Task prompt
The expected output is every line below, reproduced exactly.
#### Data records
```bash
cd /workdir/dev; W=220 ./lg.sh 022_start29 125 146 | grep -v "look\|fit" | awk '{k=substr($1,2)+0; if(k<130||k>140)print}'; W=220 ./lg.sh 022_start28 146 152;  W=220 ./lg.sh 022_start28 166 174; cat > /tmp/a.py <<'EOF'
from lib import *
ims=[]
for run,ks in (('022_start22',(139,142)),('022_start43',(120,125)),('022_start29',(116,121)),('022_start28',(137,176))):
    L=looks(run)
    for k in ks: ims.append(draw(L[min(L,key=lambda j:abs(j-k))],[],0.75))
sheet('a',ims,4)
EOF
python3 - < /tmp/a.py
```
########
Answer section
```bash
cd /workdir/dev; W=220 ./lg.sh 022_start29 125 146 | grep -v "look\|fit" | awk '{k=substr($1,2)+0; if(k<130||k>140)print}'; W=220 ./lg.sh 022_start28 146 152;  W=220 ./lg.sh 022_start28 166 174; cat > /tmp/a.py <<'EOF'
from lib import *
ims=[]
for run,ks in (('022_start22',(139,142)),('022_start43',(120,125)),('022_start29',(116,121)),('022_start28',(137,176))):
    L=looks(run)
    for k in ks: ims.append(draw(L[min(L,key=lambda j:abs(j-k))],[],0.75))
sheet('a',ims,4)
EOF
python3 - < /tmp/a.py
```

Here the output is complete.